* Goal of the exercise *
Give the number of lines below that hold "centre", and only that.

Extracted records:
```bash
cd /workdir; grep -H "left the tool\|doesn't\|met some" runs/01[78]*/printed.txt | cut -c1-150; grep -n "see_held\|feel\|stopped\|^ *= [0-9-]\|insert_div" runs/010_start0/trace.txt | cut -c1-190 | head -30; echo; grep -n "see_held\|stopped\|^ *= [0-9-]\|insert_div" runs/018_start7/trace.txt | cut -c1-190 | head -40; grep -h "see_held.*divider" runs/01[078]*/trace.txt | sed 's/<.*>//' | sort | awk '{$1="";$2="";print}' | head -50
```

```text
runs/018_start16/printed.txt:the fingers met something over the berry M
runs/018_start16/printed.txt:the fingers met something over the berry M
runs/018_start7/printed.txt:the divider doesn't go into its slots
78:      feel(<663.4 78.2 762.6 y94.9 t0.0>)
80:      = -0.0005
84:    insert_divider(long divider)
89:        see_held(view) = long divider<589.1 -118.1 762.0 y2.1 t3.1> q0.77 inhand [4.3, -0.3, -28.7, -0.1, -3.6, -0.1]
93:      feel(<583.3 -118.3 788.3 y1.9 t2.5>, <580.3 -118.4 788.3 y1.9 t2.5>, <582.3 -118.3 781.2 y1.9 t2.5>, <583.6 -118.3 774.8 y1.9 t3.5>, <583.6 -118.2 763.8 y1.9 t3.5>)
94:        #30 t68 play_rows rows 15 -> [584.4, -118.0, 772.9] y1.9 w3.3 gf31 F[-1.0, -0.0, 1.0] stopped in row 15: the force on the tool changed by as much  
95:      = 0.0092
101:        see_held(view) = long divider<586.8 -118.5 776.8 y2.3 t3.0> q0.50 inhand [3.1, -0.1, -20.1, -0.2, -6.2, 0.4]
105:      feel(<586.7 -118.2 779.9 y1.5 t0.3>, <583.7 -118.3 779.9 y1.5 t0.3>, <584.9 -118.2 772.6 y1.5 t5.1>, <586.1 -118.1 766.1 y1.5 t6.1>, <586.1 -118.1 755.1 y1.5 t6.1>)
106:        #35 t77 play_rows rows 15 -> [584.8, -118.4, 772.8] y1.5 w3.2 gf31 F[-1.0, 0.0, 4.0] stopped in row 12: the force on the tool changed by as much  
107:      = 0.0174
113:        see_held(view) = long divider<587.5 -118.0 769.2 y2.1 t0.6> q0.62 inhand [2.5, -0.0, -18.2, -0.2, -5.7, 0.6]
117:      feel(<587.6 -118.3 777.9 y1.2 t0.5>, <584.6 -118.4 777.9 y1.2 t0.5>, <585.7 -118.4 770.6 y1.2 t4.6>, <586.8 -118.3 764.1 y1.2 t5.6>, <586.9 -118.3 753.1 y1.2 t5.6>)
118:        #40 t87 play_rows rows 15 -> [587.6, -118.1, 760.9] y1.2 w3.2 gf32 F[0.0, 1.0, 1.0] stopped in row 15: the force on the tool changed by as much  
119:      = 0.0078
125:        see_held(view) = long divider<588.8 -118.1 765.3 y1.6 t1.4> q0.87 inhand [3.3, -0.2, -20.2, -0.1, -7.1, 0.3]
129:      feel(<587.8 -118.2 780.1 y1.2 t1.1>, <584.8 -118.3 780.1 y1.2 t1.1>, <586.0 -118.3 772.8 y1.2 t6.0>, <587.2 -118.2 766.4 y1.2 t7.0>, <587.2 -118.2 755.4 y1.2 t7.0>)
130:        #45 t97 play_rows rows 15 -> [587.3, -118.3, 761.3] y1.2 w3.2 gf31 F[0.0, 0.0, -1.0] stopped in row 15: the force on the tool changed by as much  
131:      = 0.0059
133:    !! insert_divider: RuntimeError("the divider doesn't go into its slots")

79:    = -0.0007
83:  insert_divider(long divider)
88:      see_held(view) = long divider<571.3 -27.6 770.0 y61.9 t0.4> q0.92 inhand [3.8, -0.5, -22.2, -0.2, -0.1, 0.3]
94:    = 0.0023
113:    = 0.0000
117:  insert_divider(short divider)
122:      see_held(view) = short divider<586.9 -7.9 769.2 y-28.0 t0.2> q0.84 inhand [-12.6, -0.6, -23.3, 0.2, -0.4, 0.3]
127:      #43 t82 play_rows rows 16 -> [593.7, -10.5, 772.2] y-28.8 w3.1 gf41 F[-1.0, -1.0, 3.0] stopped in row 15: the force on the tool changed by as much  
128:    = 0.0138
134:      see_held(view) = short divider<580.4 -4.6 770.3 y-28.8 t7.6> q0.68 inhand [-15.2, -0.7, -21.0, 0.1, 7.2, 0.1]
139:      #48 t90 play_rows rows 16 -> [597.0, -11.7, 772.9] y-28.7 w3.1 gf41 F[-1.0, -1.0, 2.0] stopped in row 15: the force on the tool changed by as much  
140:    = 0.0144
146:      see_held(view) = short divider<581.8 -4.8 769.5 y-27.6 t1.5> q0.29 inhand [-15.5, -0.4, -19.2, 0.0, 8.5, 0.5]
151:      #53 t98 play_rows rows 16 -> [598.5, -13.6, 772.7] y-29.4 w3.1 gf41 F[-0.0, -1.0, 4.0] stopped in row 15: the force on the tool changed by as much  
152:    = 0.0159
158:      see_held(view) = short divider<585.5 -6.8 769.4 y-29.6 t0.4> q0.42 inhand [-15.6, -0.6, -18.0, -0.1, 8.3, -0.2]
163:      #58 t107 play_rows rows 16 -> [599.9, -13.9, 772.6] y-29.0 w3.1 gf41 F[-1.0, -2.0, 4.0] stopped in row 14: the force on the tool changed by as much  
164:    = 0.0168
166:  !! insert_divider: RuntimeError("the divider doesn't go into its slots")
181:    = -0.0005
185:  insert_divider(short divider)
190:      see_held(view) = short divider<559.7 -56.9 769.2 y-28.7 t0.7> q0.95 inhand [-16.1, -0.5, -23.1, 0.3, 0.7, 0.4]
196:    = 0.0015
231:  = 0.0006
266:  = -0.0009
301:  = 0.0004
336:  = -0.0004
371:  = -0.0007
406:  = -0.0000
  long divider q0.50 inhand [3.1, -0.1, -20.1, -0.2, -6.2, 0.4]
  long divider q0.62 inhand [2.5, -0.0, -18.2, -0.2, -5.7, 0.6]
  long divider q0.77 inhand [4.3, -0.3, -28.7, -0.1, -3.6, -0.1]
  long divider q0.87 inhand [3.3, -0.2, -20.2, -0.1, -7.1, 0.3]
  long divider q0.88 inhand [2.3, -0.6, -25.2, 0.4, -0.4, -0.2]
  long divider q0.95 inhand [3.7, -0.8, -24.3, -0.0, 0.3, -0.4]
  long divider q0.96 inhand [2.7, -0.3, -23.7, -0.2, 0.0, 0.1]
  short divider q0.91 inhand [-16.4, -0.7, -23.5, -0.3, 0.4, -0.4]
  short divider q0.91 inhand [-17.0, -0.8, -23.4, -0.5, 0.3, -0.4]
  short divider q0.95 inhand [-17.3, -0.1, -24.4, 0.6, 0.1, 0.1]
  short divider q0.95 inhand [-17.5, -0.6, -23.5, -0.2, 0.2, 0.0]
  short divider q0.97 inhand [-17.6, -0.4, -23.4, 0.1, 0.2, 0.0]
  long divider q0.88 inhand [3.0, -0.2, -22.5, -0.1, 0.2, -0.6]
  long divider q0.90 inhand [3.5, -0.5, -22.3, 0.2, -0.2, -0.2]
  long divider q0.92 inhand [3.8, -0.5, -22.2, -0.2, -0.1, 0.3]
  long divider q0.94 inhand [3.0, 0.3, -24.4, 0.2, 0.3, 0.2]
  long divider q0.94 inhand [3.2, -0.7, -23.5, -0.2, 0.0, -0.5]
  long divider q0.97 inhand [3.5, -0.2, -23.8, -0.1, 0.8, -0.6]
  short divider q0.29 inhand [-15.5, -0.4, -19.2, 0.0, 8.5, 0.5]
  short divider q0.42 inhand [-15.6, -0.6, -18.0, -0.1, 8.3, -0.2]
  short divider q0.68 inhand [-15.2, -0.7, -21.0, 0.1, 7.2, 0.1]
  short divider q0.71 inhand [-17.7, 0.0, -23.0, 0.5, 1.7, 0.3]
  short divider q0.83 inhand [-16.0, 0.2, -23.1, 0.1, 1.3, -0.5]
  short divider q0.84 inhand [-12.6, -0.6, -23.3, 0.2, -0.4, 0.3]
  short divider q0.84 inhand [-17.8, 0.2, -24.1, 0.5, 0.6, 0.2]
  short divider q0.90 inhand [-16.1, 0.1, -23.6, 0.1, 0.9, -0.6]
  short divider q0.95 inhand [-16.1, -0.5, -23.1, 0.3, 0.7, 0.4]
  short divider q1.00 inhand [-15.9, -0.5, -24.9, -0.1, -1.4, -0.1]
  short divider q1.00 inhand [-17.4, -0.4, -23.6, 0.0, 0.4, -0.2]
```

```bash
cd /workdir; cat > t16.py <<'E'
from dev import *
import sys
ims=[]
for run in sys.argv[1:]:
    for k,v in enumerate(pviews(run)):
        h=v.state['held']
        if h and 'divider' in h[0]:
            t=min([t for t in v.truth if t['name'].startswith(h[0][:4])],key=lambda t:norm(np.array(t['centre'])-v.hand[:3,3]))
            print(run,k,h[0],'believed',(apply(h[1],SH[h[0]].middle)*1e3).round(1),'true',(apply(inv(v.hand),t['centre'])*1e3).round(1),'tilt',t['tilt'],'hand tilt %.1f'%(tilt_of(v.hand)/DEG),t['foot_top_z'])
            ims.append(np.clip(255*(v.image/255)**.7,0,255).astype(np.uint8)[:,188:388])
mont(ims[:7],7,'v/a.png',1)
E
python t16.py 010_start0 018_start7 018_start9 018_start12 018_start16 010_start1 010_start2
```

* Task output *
2